OpenClaw Production Deployment: The Complete Security Checklist (2026)

Deploy OpenClaw to production safely. Complete checklist covering network security, credential encryption, audit logging, egress control, and approval workflows.

Clawctl Team

Product & Engineering

OpenClaw Production Deployment: The Complete Security Checklist (2026)

You've built something useful with OpenClaw locally. Now you want to deploy it to production—for your team, your customers, or your own workflows.

This guide covers everything you need to secure an OpenClaw deployment. Use it as a checklist before going live.

Why Production Security Matters

OpenClaw isn't a chatbot.

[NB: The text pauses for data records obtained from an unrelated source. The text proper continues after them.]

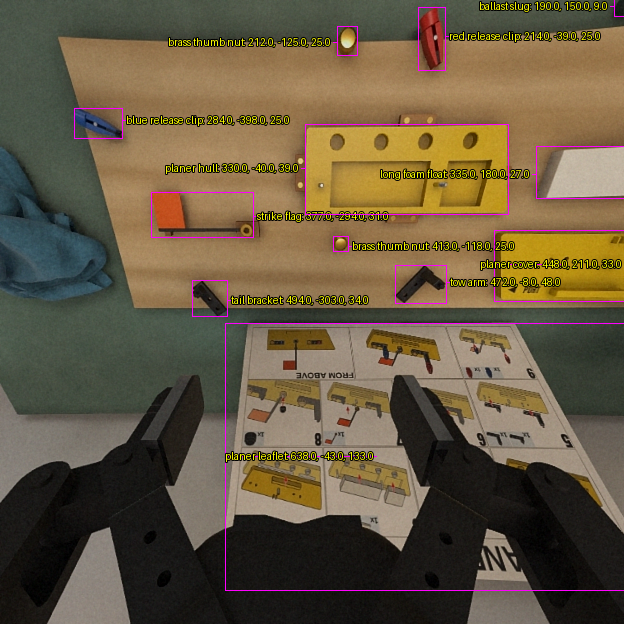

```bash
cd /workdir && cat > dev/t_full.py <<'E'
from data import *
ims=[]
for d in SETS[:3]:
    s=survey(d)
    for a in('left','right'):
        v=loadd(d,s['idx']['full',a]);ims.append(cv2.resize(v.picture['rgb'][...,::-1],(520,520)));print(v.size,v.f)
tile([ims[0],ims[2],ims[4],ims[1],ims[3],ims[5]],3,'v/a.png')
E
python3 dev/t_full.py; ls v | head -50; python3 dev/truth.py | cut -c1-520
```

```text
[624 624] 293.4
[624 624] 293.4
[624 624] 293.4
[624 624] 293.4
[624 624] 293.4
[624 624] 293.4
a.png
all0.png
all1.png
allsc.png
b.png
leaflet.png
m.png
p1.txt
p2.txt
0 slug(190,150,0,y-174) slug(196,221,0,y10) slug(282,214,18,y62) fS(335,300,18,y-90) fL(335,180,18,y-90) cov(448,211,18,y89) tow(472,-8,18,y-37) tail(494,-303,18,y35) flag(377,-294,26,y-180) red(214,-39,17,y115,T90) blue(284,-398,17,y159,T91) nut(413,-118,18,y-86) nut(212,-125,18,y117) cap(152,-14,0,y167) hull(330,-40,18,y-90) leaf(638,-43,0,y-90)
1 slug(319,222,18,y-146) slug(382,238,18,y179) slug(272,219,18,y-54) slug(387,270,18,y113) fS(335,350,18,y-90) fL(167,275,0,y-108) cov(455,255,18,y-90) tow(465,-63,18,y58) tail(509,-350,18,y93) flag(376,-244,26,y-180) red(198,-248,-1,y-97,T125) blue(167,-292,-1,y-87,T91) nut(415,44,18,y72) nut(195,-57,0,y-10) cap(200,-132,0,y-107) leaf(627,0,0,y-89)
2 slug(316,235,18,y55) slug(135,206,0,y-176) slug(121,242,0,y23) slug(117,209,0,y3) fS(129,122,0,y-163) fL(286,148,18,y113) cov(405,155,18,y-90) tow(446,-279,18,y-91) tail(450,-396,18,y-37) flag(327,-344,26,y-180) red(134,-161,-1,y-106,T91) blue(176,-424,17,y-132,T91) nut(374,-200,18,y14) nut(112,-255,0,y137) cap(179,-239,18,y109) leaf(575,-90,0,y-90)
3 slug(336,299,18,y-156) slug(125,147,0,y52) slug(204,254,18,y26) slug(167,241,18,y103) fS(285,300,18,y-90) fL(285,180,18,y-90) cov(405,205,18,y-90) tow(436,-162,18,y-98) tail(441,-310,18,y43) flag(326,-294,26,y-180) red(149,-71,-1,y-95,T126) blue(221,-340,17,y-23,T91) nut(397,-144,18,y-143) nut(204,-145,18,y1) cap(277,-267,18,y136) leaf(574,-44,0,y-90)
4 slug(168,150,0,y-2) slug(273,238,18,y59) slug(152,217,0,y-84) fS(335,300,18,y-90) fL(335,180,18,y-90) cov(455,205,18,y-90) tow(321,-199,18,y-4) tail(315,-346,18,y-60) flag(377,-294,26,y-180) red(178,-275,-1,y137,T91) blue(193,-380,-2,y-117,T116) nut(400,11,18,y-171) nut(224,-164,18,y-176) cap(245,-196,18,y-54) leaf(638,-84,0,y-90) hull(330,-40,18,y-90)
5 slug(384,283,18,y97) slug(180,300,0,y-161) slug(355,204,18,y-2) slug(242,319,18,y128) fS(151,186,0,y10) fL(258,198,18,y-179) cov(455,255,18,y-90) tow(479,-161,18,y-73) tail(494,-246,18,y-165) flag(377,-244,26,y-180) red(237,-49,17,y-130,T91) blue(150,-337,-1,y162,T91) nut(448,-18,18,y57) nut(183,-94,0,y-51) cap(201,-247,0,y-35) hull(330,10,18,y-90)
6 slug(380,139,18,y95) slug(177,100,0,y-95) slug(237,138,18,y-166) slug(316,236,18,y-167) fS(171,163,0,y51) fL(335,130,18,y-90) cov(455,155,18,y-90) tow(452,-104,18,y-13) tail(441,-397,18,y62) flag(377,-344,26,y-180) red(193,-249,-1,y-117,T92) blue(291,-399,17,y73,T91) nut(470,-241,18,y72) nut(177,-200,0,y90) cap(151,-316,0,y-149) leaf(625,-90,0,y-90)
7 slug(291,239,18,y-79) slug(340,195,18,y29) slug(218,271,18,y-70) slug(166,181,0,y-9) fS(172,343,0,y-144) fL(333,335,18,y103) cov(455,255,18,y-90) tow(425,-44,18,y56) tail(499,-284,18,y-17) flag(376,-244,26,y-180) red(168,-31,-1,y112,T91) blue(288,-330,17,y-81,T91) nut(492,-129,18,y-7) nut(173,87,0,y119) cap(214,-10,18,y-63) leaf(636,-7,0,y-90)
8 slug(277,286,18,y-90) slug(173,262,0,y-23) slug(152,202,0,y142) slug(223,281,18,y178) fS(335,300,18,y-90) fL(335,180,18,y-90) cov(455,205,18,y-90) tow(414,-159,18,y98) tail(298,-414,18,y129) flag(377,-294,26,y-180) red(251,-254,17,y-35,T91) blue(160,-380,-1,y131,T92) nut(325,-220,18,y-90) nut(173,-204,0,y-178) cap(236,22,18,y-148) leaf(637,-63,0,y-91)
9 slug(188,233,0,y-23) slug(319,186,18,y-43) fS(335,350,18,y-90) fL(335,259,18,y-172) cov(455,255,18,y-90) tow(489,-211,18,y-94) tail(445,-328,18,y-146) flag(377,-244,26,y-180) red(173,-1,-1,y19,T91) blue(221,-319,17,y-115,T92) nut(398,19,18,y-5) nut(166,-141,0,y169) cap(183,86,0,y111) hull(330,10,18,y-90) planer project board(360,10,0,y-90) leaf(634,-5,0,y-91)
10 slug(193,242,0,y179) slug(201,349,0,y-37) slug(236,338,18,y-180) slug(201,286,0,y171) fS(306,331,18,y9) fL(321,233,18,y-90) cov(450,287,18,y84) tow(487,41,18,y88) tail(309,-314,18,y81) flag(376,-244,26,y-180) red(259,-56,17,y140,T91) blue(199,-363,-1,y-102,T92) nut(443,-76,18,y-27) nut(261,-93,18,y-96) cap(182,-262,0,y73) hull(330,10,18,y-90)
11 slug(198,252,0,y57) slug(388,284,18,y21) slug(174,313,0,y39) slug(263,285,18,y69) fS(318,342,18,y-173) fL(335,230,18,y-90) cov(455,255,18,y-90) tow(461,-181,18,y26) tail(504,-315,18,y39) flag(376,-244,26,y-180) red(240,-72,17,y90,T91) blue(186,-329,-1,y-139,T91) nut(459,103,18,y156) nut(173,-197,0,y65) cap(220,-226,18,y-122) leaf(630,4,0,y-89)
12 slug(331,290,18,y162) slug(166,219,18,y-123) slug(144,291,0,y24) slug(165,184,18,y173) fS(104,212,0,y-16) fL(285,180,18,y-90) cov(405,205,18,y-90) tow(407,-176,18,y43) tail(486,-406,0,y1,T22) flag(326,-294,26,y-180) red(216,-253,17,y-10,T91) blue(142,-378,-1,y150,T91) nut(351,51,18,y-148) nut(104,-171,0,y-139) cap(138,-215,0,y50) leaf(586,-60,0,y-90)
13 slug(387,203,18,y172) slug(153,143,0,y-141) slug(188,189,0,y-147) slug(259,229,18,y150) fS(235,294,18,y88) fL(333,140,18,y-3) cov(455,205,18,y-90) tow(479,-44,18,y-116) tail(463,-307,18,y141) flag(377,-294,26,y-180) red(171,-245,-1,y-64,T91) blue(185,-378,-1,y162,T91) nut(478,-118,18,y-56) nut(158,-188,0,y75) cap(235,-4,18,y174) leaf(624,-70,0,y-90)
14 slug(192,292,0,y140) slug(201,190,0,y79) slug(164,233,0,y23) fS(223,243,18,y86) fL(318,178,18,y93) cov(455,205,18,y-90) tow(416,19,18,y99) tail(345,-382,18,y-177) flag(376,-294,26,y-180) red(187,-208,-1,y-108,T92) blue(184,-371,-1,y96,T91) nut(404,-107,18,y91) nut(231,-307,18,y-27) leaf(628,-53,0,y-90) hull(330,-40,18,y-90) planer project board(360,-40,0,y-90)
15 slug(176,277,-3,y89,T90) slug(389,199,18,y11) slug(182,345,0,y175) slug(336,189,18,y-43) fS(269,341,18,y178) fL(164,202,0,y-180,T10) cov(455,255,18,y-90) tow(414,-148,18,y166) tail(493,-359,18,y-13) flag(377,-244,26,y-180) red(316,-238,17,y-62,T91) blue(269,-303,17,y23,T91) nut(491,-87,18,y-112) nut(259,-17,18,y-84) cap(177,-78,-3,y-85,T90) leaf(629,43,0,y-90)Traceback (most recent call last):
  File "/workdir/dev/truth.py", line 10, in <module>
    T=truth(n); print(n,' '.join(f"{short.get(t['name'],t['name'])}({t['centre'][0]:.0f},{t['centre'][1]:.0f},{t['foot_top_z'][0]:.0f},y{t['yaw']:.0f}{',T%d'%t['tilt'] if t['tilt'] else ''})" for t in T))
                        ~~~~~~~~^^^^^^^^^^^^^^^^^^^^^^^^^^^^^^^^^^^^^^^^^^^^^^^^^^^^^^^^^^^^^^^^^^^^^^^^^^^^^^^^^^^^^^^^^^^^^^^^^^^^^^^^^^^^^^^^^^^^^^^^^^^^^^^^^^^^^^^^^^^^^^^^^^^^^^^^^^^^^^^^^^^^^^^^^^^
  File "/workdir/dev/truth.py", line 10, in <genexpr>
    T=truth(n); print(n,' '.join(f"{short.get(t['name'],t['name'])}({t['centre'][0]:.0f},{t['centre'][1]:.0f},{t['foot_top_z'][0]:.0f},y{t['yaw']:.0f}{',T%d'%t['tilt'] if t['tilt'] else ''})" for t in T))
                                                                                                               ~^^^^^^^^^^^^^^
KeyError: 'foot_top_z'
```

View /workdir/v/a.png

It's an agent with real capabilities:

  • Shell access — Can run commands on your server
  • File access — Can read and write to your filesystem
  • Network access — Can call external APIs
  • Credential access — Holds your API keys for Anthropic, OpenAI, etc.

Security researcher Maor Dayan found 42,665 exposed OpenClaw instances—93.4% were vulnerable to exploitation. Most were deployed with default settings.

The default configuration is designed for local development, not production. If you deploy without changes, you're exposed.

The Production Security Checklist

Level 1: Network Security

1.1 Bind to Loopback Only

Default OpenClaw binds to 0.0.0.0 (all interfaces). Change to 127.0.0.1:

{
  "gateway": {
    "host": "127.0.0.1",
    "port": 3000
  }
}

This ensures the gateway only accepts local connections.

1.2 Disable mDNS

OpenClaw advertises itself on local networks via mDNS. Disable it:

{
  "gateway": {
    "mdns": false
  }
}

1.3 Disable Control UI (or Restrict Access)

The Control UI provides full access to your agent. Disable it for production:

{
  "gateway": {
    "controlUI": false
  }
}

If you need the UI, ensure it's behind authentication and not publicly accessible.

1.4 Configure Reverse Proxy

Use nginx, Caddy, or Traefik to handle external traffic:

server {
    listen 443 ssl;
    server_name your-agent.example.com;

    location / {
        proxy_pass http://127.0.0.1:3000;
        proxy_set_header Host $host;
        proxy_set_header X-Real-IP $remote_addr;
        proxy_set_header X-Forwarded-Proto $scheme;
    }
}

1.5 Enable Token Authentication

Even behind a proxy, require token authentication:

{
  "gateway": {
    "authToken": "your-secure-token-here"
  }
}

All requests must include this token. Don't rely on the proxy alone.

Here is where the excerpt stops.